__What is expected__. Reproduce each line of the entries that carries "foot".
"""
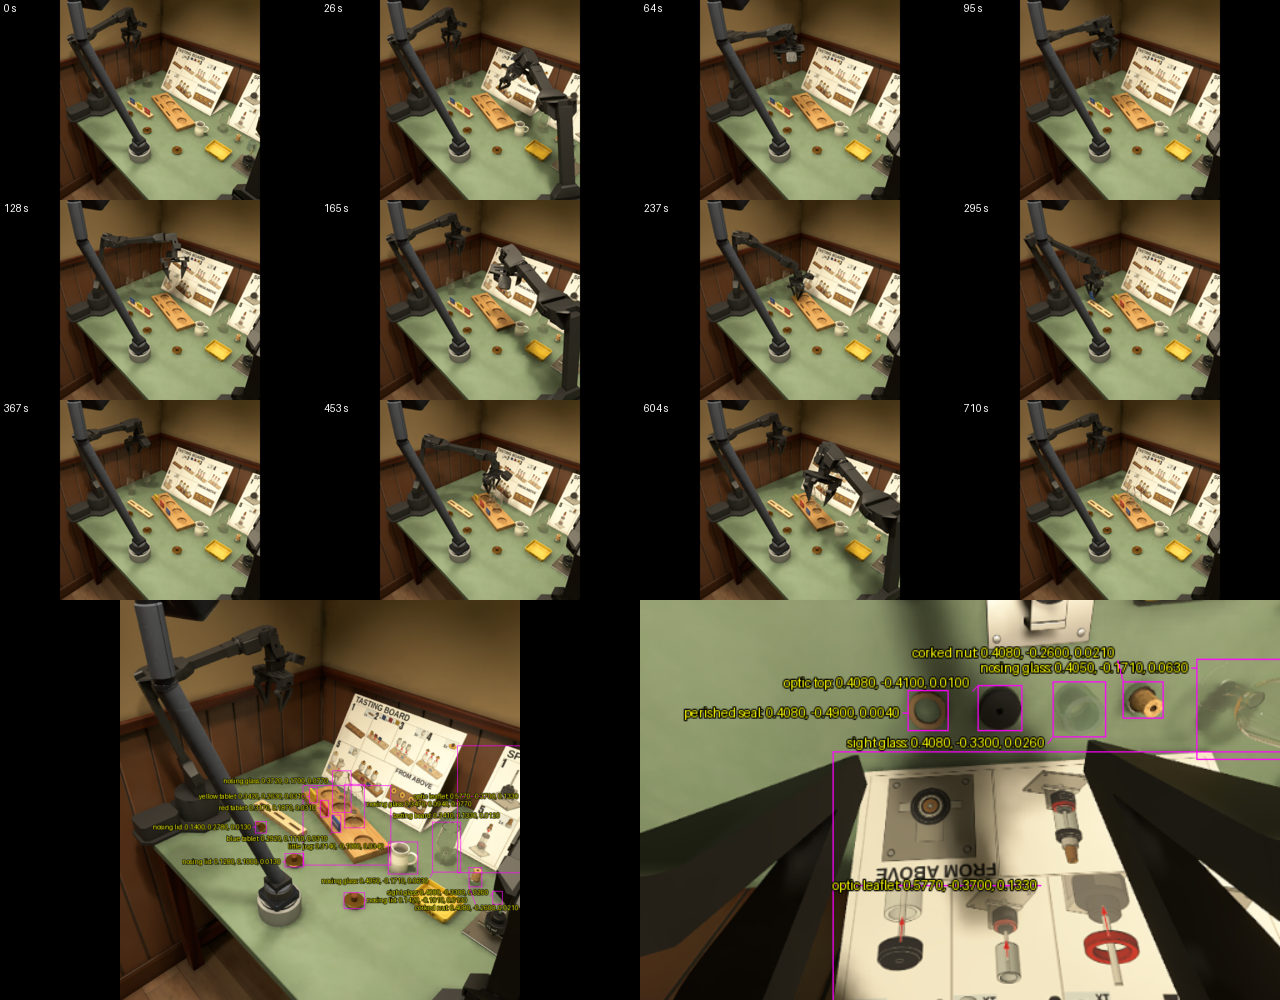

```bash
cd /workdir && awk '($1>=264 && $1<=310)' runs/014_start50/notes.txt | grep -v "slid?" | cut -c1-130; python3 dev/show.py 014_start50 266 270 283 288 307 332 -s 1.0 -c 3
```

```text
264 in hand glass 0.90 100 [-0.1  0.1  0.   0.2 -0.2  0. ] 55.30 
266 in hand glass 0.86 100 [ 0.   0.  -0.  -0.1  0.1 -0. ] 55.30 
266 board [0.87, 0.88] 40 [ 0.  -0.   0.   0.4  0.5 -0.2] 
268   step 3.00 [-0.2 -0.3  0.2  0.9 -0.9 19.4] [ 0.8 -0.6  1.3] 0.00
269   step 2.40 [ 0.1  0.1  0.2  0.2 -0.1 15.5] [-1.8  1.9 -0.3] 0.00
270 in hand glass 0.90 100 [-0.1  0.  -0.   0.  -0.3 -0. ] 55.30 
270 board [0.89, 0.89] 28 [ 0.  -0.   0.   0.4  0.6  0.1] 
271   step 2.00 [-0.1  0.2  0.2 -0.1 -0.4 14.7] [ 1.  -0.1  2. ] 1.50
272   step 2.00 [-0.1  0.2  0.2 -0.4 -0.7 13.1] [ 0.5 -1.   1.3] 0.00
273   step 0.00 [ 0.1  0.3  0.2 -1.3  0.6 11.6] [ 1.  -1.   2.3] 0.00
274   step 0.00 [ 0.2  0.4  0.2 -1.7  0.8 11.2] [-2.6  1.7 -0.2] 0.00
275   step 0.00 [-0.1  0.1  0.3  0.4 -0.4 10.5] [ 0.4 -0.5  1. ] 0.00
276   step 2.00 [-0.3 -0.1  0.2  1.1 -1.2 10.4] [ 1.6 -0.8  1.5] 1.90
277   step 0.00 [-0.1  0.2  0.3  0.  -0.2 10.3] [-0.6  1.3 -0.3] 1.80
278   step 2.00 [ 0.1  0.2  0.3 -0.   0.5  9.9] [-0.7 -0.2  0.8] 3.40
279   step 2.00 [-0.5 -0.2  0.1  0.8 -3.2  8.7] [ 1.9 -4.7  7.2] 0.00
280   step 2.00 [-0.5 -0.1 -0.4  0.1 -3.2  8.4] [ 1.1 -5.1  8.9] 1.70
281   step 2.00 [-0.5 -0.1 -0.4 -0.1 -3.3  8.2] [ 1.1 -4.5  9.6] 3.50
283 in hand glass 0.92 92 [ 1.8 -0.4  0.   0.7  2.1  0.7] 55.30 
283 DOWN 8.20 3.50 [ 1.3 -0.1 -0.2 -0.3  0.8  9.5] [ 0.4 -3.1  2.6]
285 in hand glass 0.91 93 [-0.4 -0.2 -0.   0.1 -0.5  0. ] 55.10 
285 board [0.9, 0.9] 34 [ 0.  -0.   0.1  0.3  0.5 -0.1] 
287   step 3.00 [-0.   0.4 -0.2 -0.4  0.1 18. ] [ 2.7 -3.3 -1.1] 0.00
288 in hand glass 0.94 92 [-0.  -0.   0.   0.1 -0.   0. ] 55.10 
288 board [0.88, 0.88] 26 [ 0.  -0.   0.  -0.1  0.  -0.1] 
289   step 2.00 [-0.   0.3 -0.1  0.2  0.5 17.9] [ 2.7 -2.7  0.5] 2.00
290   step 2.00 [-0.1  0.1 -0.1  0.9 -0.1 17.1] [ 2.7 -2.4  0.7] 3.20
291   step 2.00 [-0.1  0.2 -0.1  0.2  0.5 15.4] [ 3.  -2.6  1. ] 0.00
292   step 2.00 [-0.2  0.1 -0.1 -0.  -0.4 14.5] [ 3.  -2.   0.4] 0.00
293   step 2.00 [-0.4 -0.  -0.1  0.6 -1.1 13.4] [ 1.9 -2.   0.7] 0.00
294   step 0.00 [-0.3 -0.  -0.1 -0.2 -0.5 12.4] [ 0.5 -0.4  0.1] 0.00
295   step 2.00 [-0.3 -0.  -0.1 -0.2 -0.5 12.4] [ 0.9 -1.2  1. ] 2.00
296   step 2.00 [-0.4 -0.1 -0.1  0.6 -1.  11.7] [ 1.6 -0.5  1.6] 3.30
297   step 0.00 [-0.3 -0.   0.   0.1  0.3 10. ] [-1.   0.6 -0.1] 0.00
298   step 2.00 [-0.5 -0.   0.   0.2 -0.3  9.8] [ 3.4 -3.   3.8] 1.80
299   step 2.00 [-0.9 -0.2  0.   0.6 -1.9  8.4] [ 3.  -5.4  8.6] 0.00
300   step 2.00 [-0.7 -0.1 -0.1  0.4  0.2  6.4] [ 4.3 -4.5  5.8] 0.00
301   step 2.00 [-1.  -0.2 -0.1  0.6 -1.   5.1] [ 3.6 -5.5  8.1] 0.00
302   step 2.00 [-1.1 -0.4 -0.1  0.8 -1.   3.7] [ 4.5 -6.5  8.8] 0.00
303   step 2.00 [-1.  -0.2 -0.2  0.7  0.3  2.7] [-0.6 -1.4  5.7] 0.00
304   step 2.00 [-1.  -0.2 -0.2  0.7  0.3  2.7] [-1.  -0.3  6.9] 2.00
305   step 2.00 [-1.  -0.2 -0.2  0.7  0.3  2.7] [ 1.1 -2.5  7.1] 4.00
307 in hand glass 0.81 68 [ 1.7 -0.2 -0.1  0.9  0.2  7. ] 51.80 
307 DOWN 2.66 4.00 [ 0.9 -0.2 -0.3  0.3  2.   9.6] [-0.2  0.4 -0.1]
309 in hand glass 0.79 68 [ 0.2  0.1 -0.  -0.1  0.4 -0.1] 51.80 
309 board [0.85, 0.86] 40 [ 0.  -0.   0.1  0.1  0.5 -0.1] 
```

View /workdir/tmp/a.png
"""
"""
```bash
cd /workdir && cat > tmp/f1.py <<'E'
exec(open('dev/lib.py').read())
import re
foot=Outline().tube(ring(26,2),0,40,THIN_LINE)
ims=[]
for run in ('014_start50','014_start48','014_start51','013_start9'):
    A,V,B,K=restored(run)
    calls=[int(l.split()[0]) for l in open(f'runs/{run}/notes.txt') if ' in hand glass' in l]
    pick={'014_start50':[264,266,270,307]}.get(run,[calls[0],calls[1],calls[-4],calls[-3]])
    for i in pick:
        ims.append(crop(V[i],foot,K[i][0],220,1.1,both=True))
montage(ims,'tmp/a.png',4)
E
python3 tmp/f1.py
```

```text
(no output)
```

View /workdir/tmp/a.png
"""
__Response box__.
foot=Outline().tube(ring(26,2),0,40,THIN_LINE)
        ims.append(crop(V[i],foot,K[i][0],220,1.1,both=True))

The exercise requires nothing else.